実は、その1年前の55年に、小渕さん、関谷さんが中心となり「国会アマチュア無線クラブ」が誕生していた。その年の12月10日には、東京の赤阪プリンスホテルで同クラブの設立総会が開催され、小渕さん、関谷さん、中村正三郎(JI1LVO)さん、森下泰(JR3NVS)さんらの国会議員ハムの他、国会職員ハムの方々も参加された。私たちもお招きにあずかり、祝辞を述べさせていただいたが、クラブの会長になった小渕さんは「アマチュアさんのため、郵政省との連絡役になりたい」と挨拶された。

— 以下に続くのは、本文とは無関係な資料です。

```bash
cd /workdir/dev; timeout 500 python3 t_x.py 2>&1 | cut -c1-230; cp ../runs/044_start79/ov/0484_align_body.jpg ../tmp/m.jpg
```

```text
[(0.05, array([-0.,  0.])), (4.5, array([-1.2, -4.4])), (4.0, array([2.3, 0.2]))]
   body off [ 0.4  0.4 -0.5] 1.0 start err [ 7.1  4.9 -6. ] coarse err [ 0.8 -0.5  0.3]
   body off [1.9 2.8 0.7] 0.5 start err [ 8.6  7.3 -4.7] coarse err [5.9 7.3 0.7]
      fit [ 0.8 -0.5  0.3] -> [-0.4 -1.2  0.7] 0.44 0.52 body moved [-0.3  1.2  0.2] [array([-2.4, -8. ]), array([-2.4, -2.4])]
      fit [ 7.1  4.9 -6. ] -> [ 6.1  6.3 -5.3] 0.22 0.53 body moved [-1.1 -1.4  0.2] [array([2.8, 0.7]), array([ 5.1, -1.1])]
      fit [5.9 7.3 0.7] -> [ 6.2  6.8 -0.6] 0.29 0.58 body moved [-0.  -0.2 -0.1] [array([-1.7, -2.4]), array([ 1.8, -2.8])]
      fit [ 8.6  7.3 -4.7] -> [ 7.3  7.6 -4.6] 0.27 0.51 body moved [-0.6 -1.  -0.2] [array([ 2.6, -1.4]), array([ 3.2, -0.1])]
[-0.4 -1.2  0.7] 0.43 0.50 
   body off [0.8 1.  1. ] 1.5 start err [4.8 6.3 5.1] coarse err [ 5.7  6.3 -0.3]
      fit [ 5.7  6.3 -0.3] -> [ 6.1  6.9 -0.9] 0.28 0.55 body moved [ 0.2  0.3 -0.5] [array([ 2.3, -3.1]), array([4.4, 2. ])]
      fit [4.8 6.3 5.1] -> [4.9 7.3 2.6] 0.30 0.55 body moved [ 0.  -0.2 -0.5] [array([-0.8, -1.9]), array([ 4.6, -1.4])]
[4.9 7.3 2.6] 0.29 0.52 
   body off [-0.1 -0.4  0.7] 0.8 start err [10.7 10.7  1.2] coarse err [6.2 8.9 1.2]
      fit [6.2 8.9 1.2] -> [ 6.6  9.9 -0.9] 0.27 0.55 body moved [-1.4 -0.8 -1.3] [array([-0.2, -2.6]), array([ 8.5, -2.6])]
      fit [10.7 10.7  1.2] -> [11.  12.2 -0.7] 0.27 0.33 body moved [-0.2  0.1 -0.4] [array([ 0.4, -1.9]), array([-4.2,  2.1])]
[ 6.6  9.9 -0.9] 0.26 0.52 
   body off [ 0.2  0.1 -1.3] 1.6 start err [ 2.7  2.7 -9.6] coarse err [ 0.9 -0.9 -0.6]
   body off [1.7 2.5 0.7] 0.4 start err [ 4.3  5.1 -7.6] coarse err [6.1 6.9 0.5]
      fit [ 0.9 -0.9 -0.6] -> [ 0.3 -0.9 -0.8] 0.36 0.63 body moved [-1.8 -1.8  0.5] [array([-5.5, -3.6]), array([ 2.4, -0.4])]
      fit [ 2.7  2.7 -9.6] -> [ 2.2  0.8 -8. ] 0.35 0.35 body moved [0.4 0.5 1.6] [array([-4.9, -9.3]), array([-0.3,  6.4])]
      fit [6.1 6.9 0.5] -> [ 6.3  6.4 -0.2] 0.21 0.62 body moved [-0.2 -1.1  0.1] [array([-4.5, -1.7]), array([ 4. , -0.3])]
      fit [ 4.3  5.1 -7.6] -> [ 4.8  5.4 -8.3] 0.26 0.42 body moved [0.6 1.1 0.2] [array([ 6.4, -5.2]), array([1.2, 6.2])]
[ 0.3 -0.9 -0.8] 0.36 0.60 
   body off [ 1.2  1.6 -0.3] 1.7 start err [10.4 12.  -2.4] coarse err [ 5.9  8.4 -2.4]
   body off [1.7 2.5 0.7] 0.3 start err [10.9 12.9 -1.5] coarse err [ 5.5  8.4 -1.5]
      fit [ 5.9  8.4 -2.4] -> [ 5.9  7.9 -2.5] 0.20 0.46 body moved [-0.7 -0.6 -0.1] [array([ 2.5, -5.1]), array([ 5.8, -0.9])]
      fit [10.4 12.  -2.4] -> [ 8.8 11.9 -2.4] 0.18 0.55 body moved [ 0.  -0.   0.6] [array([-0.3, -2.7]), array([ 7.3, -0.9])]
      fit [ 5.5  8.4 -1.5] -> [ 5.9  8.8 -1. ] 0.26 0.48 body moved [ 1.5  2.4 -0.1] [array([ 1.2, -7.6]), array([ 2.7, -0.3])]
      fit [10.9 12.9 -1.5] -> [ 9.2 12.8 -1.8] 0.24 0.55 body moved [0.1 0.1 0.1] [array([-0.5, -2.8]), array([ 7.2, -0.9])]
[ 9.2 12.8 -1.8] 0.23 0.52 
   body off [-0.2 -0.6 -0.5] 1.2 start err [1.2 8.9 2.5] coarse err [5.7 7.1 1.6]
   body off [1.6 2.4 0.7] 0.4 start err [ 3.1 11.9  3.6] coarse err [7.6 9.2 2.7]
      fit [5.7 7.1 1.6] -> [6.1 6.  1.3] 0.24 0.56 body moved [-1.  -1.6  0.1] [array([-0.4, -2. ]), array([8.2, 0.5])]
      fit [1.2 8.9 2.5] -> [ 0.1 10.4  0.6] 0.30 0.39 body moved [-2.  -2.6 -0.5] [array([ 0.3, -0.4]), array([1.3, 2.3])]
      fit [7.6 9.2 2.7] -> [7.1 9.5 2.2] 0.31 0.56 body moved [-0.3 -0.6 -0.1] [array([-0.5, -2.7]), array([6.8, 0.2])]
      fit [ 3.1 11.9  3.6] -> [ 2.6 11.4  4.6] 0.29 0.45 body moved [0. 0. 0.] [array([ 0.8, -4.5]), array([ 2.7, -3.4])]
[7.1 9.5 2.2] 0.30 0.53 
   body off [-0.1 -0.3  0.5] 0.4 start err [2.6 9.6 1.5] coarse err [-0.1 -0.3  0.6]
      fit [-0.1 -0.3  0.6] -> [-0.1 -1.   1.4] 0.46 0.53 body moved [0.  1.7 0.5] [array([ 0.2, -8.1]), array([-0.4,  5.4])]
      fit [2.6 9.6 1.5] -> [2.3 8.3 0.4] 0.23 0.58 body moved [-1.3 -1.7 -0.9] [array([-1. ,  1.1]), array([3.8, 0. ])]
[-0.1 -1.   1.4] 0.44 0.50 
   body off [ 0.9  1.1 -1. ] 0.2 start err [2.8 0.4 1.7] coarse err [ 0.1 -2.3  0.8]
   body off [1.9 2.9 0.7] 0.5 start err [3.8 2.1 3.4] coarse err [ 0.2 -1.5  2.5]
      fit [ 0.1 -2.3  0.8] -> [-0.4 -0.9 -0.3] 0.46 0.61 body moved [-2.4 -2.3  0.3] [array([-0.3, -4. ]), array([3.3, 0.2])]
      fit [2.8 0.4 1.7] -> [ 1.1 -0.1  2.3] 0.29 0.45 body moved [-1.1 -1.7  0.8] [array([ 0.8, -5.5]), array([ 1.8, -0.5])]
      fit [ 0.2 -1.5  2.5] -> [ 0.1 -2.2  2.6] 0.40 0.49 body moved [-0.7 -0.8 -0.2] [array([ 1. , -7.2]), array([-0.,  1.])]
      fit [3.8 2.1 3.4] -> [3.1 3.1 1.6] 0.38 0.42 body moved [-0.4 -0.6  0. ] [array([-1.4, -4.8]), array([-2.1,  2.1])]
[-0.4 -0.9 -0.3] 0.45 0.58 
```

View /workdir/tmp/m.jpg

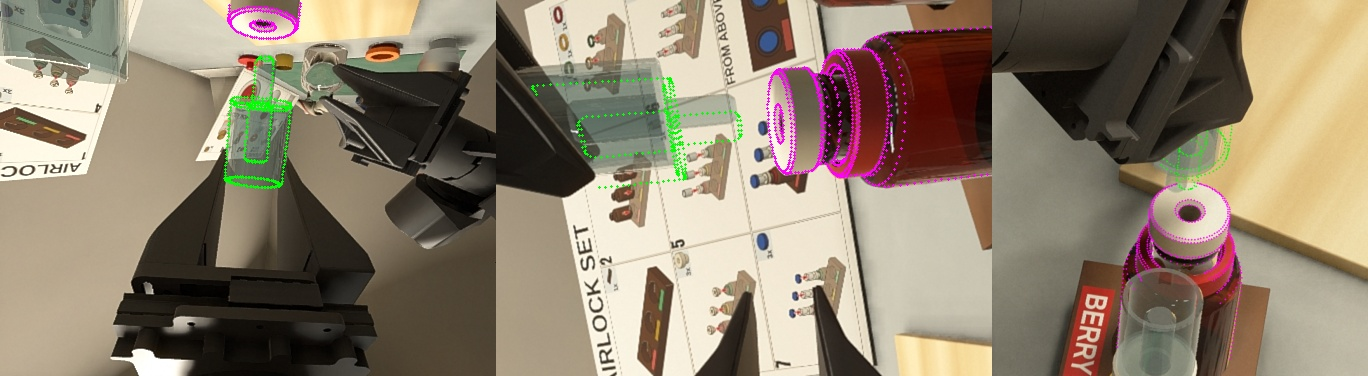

国会アマチュア無線クラブが発足。電波を出す故小渕さん。右は原会長。JARL発行「アマチュア無線のあゆみ(続)」より

故小渕さんを囲んで、右は原会長、左は故井深元ソニー社長。

このような背景があったからかどうかは別として、小渕さんらは56年の年末に当時の箕輪郵政大臣、中川科学技術庁長官にアマチュア衛星打ち上げを要望された。この年の10月には米国はさらにオスカーUO-9を打ち上げ、また、ソ連は12月にRS-3~RS-8までの6個の衛星を軌道に乗せた。このため、わが国ハムの国産衛星打ち上げの要望はますます強まった。JARLも積極的に取り組み続けていたが、その前に解決しておかなければならない問題があった。衛星にはレピータ〈中継器〉の搭載が必須であるものの当時はアマチュア無線にレピータが許可されていないことであった。レピータとは、電波を受信し、そのまま同じ信号を周波数を変えて送信するもので、弱い電波を受信し強くして送信する仲介の役割を果たすため、より遠方との交信を可能にするものである。

そこで、JARLはまず、衛星打ち上げの当面の課題としてレピータ問題を解決することを決めた。レピータ開設については、JARLはすでにレピータ研究委員会(委員長=藤室衛=JA1FC)を設置していたが、56年3月に初会合を開いて、[1]法制上の問題、[2]海外の状況分析、[3]技術上の課題、[4]アマチュア無線界の対応の検討を始めていた。

この年の11月に私は田中郵政省電波監理局長にレピータの早期実現を陳情するなど積極的に動いた。その結果、翌57年(1982年)1月に郵政省は各地方電波監理局に中継器設置許可の通達を出し、3月に第1号機がJARL本部事務所近くの分室(第2イソノビル)に開設された。

第1号のレピータ局JR1WAの受信周波数は434.92MHz、送信は439.92MHz、電波形式はF2・F3、出力10W。レピータ局の設置、運営については、JARLが設置・監理する「直轄局」と、団体が経費を負担し設備を連盟に無償貸与することを条件に連盟が開設する「団体局」の2種にわけることにし、全国の地方本部ごとに「直轄局」が設けられることになった。一方、10月1日に第1回の「団体局」の受付を開始し、結果的に130局が承認された。「団体局」の第1号は福岡県甘木市に設置されたJR6WBであり、58年4月に運用を開始した。なお、現在は全国に約1650局のレピータが設置されている。